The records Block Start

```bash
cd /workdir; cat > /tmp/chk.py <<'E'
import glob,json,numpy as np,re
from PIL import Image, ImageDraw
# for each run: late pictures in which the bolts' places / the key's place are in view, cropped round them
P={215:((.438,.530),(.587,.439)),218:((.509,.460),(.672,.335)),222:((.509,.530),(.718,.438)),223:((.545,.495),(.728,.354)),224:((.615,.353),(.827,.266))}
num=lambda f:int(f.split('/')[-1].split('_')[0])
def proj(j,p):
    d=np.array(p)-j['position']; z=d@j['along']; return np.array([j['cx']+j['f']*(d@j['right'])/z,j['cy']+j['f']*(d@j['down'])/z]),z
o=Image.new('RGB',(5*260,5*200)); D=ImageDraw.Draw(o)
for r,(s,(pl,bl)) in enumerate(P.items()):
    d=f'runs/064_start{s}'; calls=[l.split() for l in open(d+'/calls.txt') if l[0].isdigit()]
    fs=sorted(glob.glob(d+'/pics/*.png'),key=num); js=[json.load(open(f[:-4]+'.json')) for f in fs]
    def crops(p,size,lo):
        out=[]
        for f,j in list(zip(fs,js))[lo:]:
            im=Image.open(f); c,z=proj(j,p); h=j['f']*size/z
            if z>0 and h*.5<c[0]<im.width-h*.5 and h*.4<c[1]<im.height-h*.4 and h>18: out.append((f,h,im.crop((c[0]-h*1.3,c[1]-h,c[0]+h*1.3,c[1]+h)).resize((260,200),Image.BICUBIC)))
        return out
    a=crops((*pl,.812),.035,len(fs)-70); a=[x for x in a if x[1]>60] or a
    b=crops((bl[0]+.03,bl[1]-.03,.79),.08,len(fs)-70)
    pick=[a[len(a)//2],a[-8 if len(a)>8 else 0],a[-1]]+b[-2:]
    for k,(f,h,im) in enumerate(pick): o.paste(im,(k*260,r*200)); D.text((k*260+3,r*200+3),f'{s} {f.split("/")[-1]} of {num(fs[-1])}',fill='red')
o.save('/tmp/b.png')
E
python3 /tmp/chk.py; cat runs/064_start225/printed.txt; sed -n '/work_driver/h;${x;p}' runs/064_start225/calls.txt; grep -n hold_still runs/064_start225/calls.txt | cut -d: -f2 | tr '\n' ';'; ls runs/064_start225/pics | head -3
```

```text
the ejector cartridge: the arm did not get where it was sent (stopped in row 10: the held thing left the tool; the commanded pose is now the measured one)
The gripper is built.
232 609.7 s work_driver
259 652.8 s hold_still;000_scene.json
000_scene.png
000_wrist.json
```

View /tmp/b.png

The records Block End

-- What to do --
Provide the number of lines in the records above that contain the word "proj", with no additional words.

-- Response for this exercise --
2